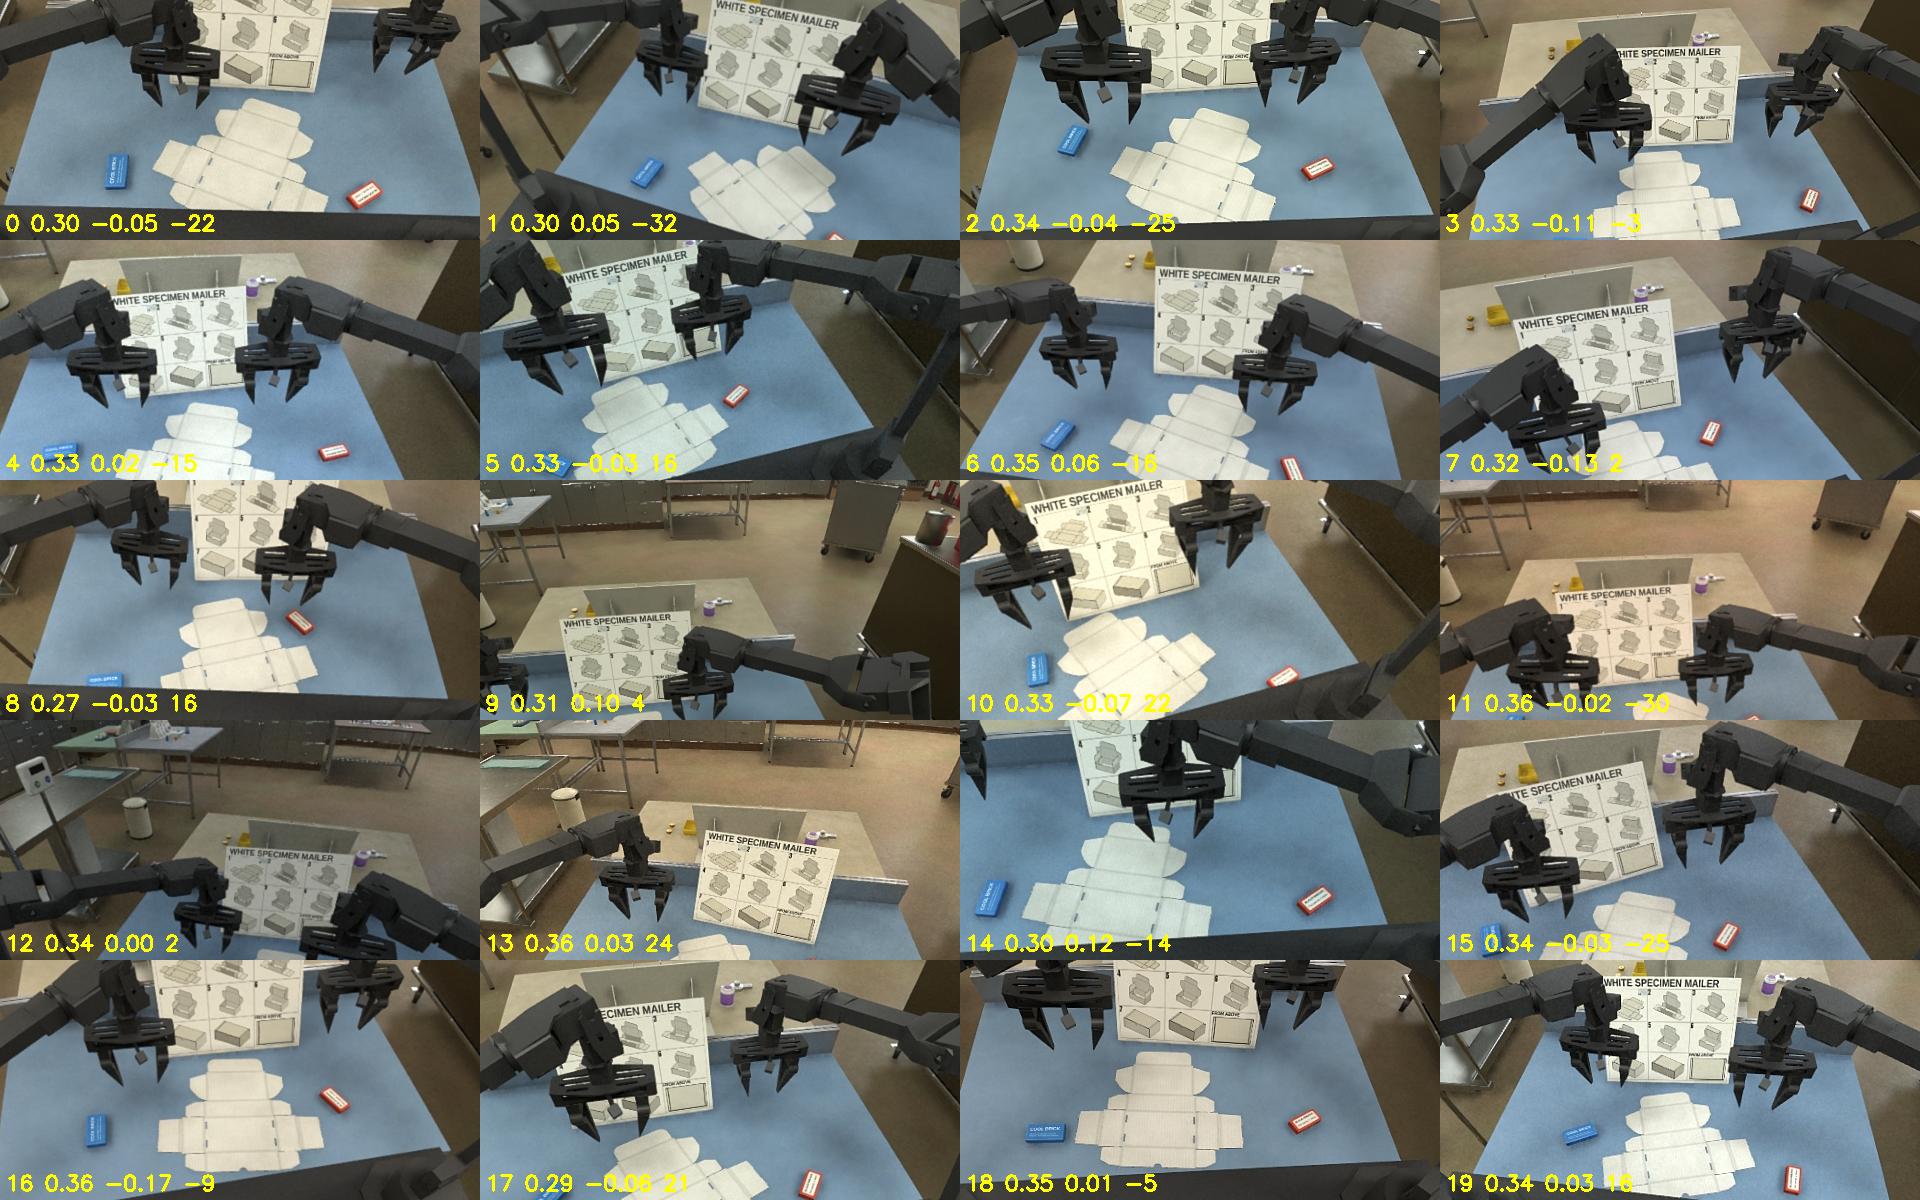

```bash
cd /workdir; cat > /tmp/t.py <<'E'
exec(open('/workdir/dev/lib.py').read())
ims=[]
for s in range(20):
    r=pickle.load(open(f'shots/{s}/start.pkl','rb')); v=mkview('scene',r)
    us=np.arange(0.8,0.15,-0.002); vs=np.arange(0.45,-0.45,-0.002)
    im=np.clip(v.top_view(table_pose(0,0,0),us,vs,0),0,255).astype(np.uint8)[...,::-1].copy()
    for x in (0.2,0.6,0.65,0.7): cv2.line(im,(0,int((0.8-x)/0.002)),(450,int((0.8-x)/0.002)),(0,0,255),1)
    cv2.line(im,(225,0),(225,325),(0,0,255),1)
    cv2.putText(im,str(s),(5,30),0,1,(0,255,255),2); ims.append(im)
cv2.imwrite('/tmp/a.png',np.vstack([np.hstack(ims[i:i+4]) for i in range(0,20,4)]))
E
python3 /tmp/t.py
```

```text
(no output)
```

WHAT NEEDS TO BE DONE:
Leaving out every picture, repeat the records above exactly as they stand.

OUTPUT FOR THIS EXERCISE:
```bash
cd /workdir; cat > /tmp/t.py <<'E'
exec(open('/workdir/dev/lib.py').read())
ims=[]
for s in range(20):
    r=pickle.load(open(f'shots/{s}/start.pkl','rb')); v=mkview('scene',r)
    us=np.arange(0.8,0.15,-0.002); vs=np.arange(0.45,-0.45,-0.002)
    im=np.clip(v.top_view(table_pose(0,0,0),us,vs,0),0,255).astype(np.uint8)[...,::-1].copy()
    for x in (0.2,0.6,0.65,0.7): cv2.line(im,(0,int((0.8-x)/0.002)),(450,int((0.8-x)/0.002)),(0,0,255),1)
    cv2.line(im,(225,0),(225,325),(0,0,255),1)
    cv2.putText(im,str(s),(5,30),0,1,(0,255,255),2); ims.append(im)
cv2.imwrite('/tmp/a.png',np.vstack([np.hstack(ims[i:i+4]) for i in range(0,20,4)]))
E
python3 /tmp/t.py
```

```text
(no output)
```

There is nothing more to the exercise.